Signs of brain tumors can be vague, especially when the tumor is small, has not caused a noticeable change in cognitive function or is in an area of the brain that controls relatively unimportant functions.
In many cases, a person with a brain tumor will not experience any signs or symptoms until the tumor becomes large enough to put pressure on and alter the function of surrounding brain tissue.
The signs and symptoms of a brain tumor vary greatly and depend on the brain tumor’s size, location, and rate of growth. General signs and symptoms caused by brain tumors may include:
Vision problems. People with brain tumors may have problems seeing out of one or both eyes (double vision). Some people lose their peripheral (side) vision or experience blind spots. Other visual disturbances include blurred vision, light sensitivity, and loss of color vision. Some people also have involuntary eye movements.
- Headaches gradually become more frequent and more severe. The location of the tumor will determine where you feel the headache.

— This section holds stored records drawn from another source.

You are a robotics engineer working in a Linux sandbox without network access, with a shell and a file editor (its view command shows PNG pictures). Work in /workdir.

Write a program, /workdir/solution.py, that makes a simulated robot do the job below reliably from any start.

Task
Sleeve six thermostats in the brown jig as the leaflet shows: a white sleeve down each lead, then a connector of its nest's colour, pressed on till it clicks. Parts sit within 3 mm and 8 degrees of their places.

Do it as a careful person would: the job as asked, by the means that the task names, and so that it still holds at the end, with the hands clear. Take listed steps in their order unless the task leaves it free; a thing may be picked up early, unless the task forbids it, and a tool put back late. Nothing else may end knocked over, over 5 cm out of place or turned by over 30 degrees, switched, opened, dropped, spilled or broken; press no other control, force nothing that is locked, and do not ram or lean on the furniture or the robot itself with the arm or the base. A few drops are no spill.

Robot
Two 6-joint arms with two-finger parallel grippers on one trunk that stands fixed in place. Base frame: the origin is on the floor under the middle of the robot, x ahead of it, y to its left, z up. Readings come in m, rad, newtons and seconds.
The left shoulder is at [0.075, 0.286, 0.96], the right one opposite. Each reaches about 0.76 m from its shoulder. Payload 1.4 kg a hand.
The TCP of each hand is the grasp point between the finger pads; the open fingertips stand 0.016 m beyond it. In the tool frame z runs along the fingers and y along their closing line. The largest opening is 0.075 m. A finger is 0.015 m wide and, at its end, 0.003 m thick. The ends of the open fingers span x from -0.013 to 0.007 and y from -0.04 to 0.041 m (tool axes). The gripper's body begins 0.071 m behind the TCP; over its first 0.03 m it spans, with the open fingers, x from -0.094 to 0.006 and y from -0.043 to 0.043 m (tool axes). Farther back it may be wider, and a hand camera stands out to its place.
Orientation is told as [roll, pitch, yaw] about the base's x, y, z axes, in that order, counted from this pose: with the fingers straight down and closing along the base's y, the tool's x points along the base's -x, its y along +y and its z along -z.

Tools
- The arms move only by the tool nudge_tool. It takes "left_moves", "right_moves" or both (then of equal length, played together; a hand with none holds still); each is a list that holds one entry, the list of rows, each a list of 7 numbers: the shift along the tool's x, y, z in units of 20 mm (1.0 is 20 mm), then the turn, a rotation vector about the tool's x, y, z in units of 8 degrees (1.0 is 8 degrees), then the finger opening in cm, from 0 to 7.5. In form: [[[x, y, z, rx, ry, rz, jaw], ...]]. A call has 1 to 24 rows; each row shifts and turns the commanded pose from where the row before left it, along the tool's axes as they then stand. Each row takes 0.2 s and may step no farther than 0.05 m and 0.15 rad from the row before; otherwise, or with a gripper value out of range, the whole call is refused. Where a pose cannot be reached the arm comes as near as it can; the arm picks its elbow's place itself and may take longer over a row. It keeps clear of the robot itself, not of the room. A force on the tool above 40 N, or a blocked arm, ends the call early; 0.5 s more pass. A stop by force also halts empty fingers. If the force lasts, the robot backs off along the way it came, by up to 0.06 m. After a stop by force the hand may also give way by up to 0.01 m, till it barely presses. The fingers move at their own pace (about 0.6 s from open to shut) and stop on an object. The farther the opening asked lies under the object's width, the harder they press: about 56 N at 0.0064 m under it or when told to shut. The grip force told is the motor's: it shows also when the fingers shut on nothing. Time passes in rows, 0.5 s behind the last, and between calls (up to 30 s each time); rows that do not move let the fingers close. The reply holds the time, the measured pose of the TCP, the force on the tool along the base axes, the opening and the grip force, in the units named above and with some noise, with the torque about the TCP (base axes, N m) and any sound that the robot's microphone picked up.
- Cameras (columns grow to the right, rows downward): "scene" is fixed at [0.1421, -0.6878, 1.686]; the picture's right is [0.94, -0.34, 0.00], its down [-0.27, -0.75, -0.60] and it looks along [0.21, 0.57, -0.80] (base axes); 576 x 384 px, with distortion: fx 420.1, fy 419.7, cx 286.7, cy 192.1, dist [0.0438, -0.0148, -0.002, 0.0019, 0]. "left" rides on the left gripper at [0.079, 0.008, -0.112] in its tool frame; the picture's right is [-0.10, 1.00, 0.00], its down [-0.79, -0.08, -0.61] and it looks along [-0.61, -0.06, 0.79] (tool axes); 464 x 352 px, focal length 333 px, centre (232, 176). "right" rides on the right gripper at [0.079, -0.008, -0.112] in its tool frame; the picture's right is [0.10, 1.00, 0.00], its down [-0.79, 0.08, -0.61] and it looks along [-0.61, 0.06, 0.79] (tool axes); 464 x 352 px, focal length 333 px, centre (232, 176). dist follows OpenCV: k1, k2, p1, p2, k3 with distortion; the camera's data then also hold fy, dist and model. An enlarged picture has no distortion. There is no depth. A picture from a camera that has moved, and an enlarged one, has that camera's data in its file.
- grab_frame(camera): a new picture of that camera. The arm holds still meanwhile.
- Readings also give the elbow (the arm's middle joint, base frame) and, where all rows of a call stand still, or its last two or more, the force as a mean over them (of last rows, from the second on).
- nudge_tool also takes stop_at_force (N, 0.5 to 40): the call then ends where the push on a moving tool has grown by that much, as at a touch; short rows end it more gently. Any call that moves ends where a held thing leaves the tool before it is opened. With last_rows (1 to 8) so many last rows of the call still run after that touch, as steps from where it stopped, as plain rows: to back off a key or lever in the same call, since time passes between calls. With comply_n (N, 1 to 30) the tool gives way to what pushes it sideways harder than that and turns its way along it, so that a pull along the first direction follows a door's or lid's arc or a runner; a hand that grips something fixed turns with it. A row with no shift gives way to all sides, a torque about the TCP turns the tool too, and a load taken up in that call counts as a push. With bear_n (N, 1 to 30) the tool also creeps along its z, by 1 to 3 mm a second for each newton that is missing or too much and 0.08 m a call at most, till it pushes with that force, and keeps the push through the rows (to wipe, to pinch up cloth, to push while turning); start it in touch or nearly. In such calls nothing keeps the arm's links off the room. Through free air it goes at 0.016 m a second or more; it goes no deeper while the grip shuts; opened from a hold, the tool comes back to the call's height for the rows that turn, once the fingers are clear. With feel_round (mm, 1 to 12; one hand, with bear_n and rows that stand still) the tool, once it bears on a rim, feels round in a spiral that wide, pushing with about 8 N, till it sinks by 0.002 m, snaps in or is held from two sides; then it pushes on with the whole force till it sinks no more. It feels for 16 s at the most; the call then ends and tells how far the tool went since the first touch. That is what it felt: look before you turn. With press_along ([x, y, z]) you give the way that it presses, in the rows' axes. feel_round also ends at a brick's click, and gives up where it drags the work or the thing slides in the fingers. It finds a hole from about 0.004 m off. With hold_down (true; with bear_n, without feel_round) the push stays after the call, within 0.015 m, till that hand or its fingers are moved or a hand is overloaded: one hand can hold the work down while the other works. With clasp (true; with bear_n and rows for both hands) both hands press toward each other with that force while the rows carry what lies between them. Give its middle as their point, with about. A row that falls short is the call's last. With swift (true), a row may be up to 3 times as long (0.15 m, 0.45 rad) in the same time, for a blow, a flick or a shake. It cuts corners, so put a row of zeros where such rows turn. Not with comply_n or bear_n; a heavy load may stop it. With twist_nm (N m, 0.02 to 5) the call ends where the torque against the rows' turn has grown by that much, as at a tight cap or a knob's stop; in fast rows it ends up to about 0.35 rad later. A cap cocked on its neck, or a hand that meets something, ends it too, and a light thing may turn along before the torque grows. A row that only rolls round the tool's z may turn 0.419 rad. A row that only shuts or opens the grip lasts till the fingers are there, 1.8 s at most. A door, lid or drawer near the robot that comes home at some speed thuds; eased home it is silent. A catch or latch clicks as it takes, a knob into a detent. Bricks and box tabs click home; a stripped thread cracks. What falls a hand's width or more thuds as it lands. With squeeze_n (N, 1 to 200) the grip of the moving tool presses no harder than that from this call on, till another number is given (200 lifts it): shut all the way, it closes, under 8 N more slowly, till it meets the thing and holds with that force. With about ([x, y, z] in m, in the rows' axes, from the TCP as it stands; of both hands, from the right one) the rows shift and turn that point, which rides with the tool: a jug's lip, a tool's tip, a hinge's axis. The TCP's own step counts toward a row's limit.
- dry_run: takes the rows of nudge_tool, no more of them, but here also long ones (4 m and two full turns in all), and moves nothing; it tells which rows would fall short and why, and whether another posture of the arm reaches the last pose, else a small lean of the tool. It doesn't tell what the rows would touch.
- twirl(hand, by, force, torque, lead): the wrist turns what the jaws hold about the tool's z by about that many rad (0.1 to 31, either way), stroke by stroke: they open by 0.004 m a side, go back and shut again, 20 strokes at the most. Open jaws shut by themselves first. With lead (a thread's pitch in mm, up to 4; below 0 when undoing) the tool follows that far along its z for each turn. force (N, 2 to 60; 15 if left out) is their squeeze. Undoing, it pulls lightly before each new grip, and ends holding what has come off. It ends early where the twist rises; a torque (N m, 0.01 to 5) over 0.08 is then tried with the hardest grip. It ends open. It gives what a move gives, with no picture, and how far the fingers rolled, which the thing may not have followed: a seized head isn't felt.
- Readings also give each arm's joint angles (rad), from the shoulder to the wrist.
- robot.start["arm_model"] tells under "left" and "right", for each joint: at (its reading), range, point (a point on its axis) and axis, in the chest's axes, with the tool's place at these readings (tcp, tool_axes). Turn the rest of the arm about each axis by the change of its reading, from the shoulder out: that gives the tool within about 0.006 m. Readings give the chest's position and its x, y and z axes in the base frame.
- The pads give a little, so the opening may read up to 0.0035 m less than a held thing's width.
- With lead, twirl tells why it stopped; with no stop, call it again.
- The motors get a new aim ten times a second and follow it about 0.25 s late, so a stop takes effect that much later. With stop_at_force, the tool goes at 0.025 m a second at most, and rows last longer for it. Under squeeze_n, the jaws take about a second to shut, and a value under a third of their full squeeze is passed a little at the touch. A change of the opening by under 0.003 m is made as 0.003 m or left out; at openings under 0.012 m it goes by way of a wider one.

- Headaches that are worse in the morning or while coughing, sneezing, or straining. These symptoms may result from increased pressure within your skull.
- Nausea and vomiting. Pressure on certain areas of your brain may affect your stomach and intestines, causing nausea and vomiting.
- Changes in speech, vision, or hearing. Tumors can form in areas of your brain that control these functions, resulting in changes such as blurred vision or hearing loss in one ear.
- Personality or behavior changes. Tumors near areas of the brain that control emotions, behaviors, personality, and thinking can cause changes such as inappropriate laughter or crying (pseudobulbar affect), irritability, confusion, trouble concentrating or remembering things (cognitive dysfunction), lack of inhibition (disinhibition), anxiety, depression, euphoria (extreme feeling of well-being), mania (abnormally elevated mood).